I suspect that the people who want them disabled are the same people who never watch the news and who would then be shocked when a real emergency actually happens because they didn’t know it was coming.

IMO it shouldn’t be able to be disabled.

Where’s the hysteria? This just isn’t a feature I want my phone to have, so I’ve turned it off. Anything relevant to me I’ll see on Twitter, the news etc. If I don’t know about it through normal means it’s not relevant to me.

I can see the merit in countries with multiple danger-to-life weather events that come on all of a sudden.

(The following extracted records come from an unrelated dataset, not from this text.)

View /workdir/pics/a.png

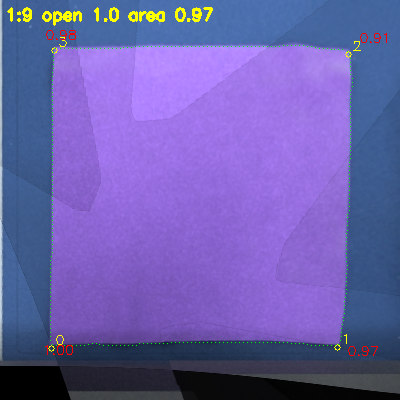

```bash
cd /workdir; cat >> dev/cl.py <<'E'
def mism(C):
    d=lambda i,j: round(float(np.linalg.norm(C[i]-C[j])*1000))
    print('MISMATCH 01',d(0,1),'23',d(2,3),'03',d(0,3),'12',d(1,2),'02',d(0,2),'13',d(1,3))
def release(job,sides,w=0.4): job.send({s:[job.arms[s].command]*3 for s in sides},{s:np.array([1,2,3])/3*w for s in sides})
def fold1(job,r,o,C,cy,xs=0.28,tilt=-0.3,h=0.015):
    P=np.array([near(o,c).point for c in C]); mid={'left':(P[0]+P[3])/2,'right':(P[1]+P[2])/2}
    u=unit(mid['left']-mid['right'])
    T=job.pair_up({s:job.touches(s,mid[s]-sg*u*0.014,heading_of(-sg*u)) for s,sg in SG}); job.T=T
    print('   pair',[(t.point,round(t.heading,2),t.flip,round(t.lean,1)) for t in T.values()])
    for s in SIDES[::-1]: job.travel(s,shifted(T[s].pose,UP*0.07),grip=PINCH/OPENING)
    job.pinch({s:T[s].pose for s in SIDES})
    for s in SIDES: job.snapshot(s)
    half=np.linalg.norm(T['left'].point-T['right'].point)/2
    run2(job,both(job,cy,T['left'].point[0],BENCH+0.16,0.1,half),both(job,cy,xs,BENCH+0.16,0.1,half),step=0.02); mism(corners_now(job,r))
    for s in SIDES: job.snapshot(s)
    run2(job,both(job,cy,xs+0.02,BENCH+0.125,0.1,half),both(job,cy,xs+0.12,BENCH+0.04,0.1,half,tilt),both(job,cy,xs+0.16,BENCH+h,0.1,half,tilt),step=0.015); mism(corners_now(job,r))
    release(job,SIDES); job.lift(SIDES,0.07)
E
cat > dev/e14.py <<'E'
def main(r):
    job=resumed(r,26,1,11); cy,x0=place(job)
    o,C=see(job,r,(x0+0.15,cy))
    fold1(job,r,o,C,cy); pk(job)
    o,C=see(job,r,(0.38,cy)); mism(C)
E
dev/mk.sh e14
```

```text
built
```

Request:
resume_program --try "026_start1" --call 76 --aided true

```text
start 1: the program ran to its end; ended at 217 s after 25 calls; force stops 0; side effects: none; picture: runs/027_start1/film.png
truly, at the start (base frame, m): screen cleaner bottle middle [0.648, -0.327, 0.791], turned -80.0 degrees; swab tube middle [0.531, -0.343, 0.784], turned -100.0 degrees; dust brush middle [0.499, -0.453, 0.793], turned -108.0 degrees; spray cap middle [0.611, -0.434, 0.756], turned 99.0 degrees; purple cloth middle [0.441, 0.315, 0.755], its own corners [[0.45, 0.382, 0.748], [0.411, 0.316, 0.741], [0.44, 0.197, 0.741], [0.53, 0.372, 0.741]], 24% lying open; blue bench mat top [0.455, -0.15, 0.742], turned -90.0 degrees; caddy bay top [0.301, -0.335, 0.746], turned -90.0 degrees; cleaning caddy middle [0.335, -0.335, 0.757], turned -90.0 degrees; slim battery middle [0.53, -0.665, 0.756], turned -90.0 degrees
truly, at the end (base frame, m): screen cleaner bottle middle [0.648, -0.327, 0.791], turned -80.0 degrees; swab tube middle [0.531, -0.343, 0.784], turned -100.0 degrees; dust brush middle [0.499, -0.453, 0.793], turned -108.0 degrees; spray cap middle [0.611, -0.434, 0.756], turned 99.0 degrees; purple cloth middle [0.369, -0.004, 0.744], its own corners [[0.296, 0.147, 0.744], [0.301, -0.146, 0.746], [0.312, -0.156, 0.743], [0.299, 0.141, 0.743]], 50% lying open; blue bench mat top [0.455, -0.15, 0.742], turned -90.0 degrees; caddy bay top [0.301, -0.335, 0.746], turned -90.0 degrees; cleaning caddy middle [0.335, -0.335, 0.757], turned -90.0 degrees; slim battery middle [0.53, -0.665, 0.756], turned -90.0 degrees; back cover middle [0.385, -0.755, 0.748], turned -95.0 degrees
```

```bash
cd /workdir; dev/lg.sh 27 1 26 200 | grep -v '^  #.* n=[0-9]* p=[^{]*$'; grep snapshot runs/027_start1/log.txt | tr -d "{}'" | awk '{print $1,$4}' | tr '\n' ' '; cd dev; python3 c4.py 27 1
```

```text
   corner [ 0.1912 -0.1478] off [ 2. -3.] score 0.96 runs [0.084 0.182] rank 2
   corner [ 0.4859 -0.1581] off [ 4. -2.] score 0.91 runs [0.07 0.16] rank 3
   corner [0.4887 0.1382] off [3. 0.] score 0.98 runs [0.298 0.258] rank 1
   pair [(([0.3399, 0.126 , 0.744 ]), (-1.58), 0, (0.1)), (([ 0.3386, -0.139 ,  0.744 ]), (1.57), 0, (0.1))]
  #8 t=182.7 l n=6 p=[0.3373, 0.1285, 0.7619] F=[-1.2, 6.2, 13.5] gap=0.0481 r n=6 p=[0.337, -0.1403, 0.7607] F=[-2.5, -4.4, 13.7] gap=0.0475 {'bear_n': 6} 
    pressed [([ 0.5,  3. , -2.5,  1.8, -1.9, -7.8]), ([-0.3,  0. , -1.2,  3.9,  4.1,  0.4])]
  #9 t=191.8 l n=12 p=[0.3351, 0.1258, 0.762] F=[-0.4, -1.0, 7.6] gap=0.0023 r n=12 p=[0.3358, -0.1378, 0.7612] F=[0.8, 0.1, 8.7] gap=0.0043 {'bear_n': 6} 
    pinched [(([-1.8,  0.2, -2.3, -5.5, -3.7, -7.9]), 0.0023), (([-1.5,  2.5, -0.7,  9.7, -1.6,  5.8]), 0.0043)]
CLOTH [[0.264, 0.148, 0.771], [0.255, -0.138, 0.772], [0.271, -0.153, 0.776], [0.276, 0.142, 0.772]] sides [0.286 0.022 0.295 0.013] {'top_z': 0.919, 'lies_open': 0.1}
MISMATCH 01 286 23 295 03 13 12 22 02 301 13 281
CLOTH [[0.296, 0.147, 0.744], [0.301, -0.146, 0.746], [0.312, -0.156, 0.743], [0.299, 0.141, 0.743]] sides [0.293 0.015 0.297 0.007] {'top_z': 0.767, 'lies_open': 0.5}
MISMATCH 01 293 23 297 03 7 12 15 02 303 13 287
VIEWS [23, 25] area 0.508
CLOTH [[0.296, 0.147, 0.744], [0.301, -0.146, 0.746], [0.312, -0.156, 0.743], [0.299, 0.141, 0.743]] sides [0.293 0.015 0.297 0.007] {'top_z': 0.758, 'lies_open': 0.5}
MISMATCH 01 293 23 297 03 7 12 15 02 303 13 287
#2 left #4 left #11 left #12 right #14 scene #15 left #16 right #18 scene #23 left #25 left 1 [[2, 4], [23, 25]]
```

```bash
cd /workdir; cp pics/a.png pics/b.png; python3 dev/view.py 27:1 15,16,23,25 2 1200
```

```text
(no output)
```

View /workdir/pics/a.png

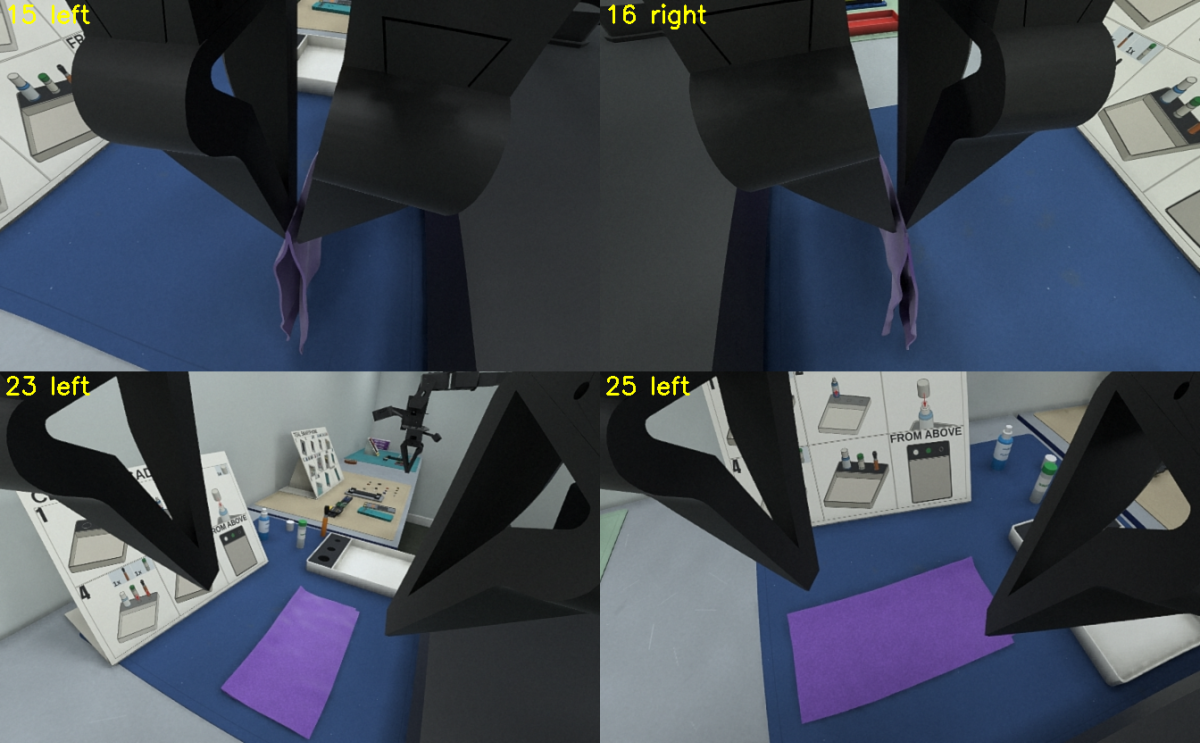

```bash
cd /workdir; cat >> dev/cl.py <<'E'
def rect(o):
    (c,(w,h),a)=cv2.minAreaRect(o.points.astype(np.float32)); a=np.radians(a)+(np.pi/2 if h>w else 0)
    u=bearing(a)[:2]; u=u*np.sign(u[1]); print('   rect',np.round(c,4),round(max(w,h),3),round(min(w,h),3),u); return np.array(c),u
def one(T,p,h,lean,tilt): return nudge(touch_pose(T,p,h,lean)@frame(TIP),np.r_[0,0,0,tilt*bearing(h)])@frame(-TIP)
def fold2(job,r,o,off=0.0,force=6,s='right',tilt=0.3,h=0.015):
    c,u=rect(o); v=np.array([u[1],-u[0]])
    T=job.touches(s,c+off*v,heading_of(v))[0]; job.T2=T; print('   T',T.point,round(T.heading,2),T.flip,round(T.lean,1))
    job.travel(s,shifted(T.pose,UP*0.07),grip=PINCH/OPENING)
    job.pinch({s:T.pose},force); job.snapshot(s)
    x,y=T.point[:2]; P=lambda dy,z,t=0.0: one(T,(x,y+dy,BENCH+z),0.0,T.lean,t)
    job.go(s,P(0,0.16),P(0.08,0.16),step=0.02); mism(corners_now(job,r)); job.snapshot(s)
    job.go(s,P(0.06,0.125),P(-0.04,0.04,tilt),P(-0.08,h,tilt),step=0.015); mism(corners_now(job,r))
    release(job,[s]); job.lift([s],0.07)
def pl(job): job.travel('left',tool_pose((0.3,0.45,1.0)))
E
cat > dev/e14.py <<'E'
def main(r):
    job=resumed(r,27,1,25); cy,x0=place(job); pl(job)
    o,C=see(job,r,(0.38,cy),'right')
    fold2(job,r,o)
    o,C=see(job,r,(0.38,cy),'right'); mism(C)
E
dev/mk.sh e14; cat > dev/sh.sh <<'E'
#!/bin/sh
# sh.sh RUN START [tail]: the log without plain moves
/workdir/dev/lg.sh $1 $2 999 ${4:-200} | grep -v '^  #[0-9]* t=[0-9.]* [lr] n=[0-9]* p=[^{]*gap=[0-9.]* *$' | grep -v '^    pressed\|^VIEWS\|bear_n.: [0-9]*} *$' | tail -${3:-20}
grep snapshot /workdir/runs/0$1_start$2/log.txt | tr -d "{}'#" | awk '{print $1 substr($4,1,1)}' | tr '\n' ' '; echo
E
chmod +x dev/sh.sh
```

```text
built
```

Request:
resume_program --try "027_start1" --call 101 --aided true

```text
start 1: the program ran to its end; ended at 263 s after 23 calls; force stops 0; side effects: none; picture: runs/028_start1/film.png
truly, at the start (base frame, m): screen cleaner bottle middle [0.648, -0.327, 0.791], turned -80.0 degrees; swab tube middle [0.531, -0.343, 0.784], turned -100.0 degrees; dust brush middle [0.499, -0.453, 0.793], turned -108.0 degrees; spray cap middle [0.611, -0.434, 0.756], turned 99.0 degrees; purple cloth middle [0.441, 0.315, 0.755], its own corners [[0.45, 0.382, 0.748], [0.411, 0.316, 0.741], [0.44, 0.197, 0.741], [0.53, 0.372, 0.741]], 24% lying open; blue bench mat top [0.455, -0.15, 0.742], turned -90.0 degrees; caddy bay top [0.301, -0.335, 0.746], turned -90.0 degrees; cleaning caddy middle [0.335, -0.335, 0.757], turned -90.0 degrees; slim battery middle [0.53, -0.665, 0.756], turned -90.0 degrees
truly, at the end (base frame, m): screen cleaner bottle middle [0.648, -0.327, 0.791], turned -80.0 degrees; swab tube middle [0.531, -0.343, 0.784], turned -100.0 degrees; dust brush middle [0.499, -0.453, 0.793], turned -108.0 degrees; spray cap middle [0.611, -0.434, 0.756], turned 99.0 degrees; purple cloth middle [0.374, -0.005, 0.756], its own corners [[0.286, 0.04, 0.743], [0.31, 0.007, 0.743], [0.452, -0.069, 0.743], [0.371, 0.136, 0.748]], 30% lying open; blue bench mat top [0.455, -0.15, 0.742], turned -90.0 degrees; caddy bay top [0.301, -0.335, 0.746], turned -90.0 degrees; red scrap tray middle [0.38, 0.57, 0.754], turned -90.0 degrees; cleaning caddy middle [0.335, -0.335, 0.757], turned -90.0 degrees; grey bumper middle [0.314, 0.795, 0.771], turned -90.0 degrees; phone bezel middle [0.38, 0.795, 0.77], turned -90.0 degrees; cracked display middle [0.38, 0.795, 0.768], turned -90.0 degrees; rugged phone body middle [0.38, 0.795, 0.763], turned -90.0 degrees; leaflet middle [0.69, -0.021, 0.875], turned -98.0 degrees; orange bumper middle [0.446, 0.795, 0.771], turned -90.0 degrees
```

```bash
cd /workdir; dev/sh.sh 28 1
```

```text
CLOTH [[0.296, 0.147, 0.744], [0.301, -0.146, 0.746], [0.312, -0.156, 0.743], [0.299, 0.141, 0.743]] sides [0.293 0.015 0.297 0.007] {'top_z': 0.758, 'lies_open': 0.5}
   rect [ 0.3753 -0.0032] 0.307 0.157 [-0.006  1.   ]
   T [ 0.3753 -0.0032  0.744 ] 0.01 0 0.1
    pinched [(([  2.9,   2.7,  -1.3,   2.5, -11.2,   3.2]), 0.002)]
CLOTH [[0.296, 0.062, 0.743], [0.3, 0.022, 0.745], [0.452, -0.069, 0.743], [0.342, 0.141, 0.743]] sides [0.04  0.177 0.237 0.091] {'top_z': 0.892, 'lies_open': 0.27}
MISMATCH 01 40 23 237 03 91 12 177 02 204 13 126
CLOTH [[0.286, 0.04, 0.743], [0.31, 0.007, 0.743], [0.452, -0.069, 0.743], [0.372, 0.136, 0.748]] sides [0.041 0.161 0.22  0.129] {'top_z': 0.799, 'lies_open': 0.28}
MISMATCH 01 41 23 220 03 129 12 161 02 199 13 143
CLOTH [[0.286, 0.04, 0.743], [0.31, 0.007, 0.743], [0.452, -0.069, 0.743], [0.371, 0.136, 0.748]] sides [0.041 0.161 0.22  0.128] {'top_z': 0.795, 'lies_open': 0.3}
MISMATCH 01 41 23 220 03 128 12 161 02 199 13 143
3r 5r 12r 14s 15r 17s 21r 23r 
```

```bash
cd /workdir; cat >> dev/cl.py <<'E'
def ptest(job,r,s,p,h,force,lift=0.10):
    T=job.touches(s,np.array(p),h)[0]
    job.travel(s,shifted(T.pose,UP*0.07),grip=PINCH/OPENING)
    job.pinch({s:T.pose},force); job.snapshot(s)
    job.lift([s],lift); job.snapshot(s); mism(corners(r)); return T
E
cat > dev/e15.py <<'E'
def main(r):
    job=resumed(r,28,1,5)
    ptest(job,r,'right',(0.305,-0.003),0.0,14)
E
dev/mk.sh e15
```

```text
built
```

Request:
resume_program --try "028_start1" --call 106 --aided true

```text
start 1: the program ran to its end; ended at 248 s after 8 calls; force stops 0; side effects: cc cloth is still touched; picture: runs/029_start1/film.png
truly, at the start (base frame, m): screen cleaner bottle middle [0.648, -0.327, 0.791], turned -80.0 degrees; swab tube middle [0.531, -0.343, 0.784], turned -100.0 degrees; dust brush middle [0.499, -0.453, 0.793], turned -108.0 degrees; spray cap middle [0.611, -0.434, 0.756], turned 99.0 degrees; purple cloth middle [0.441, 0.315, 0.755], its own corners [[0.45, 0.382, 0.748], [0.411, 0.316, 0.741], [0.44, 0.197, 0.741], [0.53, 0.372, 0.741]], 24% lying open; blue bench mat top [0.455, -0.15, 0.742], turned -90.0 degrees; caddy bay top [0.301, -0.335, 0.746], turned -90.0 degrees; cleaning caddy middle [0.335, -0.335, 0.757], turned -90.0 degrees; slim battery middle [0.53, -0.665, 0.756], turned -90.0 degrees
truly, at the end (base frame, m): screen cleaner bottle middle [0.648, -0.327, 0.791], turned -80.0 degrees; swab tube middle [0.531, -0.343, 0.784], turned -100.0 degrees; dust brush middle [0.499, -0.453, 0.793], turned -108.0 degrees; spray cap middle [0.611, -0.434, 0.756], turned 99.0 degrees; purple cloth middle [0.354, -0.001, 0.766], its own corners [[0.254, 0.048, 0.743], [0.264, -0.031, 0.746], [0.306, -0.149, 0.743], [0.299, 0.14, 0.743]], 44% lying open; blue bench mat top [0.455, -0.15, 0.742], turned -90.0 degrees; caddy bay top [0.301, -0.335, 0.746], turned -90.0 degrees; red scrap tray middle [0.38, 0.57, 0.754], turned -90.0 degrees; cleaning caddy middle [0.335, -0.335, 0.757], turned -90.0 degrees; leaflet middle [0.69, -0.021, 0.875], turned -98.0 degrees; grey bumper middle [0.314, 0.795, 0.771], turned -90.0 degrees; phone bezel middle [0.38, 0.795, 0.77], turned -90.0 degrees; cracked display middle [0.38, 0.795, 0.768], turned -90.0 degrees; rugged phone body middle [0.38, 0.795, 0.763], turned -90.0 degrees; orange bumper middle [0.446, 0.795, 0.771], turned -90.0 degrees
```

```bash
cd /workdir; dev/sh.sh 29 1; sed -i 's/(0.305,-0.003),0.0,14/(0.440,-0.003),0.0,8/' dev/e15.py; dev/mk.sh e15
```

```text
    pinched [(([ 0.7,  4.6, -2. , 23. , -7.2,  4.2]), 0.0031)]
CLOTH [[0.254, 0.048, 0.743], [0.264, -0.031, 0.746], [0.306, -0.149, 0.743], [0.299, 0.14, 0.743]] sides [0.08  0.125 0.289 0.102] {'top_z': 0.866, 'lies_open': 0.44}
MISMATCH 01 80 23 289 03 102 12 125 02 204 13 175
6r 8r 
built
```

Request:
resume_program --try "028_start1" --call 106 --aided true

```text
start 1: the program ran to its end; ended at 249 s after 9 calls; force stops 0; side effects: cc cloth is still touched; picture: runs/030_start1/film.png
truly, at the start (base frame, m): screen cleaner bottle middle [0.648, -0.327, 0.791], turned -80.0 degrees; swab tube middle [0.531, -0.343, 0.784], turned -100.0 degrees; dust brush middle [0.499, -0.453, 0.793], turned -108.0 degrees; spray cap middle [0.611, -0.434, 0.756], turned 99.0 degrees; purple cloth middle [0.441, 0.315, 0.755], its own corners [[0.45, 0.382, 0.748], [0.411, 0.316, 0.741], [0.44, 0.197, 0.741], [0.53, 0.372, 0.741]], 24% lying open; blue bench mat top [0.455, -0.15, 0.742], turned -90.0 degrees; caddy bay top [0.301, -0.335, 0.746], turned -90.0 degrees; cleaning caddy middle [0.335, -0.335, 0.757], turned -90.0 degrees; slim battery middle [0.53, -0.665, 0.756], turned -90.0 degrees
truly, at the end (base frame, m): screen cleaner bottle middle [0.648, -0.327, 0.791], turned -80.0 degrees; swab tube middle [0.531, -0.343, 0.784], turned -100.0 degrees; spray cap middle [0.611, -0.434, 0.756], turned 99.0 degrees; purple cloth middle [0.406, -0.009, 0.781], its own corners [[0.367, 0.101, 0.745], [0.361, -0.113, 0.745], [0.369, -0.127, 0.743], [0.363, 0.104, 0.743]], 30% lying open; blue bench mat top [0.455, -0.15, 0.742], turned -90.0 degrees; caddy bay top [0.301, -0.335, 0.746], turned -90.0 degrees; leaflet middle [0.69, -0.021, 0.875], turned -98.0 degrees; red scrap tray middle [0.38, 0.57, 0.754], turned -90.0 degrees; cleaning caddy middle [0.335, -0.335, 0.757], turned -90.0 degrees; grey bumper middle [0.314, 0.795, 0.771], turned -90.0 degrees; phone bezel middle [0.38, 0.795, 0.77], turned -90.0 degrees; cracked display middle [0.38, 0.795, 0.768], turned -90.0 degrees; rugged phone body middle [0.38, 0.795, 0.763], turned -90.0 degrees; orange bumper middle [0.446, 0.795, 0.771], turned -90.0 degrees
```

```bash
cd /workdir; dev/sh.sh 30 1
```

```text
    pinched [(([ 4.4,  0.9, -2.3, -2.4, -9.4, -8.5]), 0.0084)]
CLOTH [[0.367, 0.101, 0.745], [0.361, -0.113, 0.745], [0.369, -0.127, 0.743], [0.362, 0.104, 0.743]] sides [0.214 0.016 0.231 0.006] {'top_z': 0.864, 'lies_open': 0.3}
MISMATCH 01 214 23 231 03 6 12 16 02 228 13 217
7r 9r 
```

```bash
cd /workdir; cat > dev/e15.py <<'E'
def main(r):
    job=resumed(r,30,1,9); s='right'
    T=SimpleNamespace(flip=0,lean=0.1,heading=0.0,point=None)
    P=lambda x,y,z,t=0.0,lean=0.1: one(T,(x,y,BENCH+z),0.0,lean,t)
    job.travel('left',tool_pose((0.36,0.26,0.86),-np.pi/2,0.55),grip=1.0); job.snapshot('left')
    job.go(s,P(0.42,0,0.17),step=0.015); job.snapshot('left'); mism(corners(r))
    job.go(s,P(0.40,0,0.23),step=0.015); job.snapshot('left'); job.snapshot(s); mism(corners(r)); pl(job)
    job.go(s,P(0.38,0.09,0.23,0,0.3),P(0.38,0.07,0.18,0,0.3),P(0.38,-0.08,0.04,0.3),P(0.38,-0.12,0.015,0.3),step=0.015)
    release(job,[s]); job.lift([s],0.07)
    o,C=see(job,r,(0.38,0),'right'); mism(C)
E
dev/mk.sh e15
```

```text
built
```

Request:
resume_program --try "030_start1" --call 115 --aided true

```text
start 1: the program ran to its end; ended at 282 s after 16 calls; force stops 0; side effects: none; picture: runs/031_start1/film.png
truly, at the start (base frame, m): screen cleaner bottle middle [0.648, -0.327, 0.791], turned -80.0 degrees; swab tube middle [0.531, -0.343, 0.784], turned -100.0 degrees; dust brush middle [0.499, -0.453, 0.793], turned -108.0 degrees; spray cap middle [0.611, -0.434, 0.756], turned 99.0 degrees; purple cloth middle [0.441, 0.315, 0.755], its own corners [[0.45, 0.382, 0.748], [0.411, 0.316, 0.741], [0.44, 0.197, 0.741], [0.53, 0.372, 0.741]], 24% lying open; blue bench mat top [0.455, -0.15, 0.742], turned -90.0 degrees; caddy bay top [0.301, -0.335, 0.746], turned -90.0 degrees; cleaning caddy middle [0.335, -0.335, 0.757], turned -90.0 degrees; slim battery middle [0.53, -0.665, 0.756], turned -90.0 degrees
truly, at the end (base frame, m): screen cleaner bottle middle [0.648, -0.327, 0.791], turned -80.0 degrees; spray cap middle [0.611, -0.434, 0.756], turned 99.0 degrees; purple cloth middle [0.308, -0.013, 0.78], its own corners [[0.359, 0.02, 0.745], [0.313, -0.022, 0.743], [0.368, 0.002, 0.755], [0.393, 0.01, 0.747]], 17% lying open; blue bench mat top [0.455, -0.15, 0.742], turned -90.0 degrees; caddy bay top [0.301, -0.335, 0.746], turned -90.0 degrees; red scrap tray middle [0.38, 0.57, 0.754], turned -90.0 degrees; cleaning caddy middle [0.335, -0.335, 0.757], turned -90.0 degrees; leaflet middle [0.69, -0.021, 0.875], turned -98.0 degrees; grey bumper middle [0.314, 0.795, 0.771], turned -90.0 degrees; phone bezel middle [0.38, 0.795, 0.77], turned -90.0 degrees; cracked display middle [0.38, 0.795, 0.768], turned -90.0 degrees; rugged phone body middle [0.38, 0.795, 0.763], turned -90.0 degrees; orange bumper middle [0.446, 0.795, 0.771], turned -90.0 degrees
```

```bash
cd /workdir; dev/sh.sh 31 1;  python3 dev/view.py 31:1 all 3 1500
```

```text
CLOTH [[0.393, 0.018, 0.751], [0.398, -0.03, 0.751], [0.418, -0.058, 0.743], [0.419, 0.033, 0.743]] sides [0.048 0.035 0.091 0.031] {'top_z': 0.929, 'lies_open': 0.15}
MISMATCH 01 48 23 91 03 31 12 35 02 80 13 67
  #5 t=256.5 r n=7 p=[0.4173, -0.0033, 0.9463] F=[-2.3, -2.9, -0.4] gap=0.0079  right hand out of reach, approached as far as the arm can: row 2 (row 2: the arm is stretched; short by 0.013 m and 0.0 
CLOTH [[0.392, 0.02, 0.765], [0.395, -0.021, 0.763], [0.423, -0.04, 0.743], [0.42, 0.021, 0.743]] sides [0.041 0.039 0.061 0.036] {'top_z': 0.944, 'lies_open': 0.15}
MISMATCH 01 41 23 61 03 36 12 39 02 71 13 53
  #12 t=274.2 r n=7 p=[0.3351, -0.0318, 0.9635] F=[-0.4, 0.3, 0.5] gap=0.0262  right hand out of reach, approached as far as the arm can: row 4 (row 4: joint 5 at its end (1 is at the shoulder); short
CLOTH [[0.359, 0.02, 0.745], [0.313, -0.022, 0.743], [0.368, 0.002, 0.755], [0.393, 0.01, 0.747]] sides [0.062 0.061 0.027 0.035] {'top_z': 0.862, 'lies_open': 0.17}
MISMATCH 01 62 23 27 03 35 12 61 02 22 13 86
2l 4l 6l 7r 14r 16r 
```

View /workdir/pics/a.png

I don’t live in one of those.

PinkSparklyPussyCat · 19/03/2023 12:53

I suspect that the people who want them disabled are the same people who never watch the news and who would then be shocked when a real emergency actually happens because they didn’t know it was coming.

I'm perfectly capable of watching the news and keeping myself up to date. I just have no need to be woken up during the night. I turned off phone alerts from the environment agency as they rang during the night and it was for a flood alert, not even anything serious. Text messages fine, sirens unnecessary.

WeddingVegetables · 19/03/2023 12:55

It's already been confirmed you're not allowed to read them while driving in the UK, so that wouldn't work here.

Well many people have passengers but they're often also announced over the radio too.

Sep200024 · 19/03/2023 12:55

Can’t believe there are such stress heads around.

It must be very debilitating to have such an anxiety over a message.